Cerpen Fileski
[Pernah dimuat KORAN MERAPI 18 Februari 2024]
“Paket.” suara kurir terdengar dari luar pintu, mengirim paket pesanan istrinya.
“Bu, ada paket.” pak Adi memanggil istrinya.
“Taruh di atas mobil saja pak.” jawab bu Adi dari dalam kamarnya.
Tukang paket pun tancap gas setelah meletakkan barang itu di atas mobil, terdengar suara mesin motor yang semakin menjauh. Keluar dari kamar, wajah bu Adi sumringah. Dengan segera ia membuka paket pesanannya itu. Sebuah baju berwarna pink. Langsung ia tempelkan badannya, sambil senyum-senyum di depan kaca.
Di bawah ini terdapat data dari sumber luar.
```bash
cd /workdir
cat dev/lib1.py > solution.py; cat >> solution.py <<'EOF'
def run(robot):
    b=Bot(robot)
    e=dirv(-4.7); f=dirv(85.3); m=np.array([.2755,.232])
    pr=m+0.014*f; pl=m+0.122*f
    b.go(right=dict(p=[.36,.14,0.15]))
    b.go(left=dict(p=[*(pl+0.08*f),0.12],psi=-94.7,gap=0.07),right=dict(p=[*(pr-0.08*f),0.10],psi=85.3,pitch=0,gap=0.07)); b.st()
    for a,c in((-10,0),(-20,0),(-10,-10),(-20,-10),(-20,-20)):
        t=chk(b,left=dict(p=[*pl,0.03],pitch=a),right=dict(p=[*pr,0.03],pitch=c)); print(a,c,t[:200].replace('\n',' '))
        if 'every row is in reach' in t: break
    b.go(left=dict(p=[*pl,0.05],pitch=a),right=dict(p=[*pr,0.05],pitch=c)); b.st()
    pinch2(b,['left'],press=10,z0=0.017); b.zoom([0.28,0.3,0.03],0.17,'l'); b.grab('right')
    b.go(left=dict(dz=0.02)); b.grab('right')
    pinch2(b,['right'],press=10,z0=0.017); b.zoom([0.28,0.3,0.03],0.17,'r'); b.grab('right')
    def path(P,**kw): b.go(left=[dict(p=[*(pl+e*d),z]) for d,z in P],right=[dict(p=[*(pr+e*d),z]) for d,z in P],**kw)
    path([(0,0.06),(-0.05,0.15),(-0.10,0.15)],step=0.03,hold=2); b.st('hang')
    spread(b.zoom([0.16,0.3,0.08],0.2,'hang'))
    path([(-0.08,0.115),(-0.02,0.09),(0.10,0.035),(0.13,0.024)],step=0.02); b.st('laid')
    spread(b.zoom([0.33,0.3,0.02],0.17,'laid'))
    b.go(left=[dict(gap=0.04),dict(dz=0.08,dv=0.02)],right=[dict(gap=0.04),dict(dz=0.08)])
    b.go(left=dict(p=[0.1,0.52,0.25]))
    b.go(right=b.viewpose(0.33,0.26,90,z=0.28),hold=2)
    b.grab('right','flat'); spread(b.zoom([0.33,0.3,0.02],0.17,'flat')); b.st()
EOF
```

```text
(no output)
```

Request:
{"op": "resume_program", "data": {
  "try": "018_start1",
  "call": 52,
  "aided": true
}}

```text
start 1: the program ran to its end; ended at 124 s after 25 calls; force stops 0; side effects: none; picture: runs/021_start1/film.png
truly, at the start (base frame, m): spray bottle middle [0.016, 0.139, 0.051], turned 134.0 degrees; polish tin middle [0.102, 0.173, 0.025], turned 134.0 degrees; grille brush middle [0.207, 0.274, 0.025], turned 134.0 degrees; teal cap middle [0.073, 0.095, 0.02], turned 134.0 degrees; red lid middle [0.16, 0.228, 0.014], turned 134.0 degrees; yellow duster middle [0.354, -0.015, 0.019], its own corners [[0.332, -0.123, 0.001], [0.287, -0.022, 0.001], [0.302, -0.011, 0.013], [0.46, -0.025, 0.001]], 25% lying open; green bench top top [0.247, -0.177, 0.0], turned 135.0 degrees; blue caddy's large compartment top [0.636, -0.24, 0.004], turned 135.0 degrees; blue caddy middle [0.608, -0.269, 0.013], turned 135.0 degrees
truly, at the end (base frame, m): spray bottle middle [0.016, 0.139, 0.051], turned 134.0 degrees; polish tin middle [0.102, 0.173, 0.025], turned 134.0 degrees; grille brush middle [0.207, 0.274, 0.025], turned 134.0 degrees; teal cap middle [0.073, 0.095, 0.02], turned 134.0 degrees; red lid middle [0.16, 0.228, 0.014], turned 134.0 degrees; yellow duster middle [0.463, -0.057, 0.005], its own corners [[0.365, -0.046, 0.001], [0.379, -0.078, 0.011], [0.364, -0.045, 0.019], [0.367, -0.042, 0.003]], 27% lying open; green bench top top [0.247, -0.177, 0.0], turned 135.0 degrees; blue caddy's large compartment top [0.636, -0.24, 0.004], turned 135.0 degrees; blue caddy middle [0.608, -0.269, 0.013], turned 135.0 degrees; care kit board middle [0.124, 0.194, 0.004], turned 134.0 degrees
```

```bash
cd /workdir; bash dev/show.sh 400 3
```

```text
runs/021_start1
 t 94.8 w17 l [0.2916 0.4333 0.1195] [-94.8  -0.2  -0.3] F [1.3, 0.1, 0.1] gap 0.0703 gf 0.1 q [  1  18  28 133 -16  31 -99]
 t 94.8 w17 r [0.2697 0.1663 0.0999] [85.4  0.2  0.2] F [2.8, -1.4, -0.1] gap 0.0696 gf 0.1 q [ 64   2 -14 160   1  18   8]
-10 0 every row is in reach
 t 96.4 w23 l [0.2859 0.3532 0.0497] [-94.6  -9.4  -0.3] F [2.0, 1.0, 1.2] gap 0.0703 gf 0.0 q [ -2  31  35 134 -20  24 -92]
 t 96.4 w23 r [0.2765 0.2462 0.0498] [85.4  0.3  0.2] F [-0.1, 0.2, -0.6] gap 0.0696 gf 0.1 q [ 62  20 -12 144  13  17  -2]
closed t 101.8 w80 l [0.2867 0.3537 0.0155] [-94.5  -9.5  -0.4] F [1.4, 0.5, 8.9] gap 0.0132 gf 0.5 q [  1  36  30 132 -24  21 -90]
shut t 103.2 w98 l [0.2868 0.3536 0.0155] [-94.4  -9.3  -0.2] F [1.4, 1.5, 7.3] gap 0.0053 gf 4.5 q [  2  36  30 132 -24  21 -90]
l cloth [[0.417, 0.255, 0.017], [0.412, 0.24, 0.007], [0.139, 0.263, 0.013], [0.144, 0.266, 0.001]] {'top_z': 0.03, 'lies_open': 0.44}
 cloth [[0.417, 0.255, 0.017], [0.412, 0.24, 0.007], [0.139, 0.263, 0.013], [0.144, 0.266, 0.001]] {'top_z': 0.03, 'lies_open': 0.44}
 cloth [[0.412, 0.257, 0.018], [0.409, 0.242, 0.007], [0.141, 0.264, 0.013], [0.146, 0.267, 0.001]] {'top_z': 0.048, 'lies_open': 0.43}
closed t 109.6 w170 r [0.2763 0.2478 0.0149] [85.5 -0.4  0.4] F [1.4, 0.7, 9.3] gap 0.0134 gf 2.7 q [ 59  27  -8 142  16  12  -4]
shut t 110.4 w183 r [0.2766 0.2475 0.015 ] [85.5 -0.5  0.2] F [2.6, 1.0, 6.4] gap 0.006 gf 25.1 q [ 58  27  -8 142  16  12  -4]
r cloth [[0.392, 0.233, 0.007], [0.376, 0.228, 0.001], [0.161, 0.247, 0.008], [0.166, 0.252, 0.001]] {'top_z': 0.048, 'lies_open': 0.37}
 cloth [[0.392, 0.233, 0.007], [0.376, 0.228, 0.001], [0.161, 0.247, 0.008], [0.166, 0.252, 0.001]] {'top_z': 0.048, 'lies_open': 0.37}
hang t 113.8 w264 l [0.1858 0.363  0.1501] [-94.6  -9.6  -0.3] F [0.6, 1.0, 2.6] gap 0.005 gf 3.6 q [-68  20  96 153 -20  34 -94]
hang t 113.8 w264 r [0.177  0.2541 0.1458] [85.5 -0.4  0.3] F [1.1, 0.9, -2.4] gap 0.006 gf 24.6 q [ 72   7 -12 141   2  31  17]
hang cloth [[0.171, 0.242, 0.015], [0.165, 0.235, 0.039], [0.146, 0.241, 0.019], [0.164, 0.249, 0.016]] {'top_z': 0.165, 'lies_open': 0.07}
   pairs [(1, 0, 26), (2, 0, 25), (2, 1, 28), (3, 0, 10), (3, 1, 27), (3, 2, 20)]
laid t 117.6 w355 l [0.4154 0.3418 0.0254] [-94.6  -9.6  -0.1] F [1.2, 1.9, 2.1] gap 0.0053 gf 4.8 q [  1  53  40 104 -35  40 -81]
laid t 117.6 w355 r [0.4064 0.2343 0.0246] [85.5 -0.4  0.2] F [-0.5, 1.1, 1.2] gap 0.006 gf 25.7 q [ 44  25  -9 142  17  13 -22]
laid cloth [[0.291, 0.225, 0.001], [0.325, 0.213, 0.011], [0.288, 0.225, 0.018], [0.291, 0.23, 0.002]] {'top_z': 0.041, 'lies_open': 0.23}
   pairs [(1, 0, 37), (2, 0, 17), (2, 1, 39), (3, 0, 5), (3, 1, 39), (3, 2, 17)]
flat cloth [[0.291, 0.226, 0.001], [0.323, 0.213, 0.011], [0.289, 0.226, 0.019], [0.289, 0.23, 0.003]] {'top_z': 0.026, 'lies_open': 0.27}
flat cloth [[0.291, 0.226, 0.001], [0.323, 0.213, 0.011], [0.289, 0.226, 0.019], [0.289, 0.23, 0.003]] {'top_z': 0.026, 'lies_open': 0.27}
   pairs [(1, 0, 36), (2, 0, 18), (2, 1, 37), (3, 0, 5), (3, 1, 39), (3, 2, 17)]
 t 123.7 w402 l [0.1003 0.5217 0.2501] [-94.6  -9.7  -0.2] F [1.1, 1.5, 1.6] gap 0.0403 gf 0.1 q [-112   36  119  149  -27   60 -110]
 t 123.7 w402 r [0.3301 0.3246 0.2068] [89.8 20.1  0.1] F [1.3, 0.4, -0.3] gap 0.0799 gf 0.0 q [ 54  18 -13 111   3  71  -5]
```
“Baju lagi, baju lagi. Sudah berapa banyak bajumu bu? Yang kemarin saja belum kamu pakai, ini sudah beli lagi” respon pak Adi melihat istrinya yang kegirangan mendapatkan baju baru.
“Apa sih sewot amat. Eh pak, perempuan itu ya sukanya belanja, kalau tidak beli baju, ya beli perhiasan. Lagi pula kalau uang suami tidak dipakai buat belanja istri, bisa-bisa dikasihkan perempuan lain buat belanja juga toh.”
Malas berdebat dengan istrinya, pak Adi melengos pergi. Benar apa kata orang, wanita punya dua mulut, tidak mungkin bisa menang adu mulut dengan wanita.
Pak Adi teringat dengan sebuah tema yang dibahas ketika pengajian. Kenapa dalam kitab tertulis, kelak lelaki yang masuk surga mendapatkan ganjaran berupa bidadari yang sangat cantik. Sedangkan perempuan tidak disebutkan mendapatkan bidadara. Justru perempuan mendapatkan imbalan berupa perhiasan.
Teringat hal itu, pak Adi pun paham. Di pikiran istrinya hanya ada perhiasan dan perhiasan. Sedangkan lelaki, termasuk dirinya dan para lelaki lainnya, membutuhkan belaian kasih sayang seorang perempuan. Apalagi kalau secantik bidadari, dengan tutur kata yang lembut, pandai memanjakan suami.
“Ah, mana ada perempuan seperti itu di dunia, pantas saja Tuhan memberikan iming-iming seperti itu di surga, untuk kaum Adam.” terhenyak dari lamunannya.
Menghindari cekcok dengan istrinya di rumah, pak Adi keluar rumah, menuju rumah gurunya. Gus Ridwan namanya, tak jauh dari rumahnya. Kira-kira 500 meter, ia sampai di rumah sang Gus.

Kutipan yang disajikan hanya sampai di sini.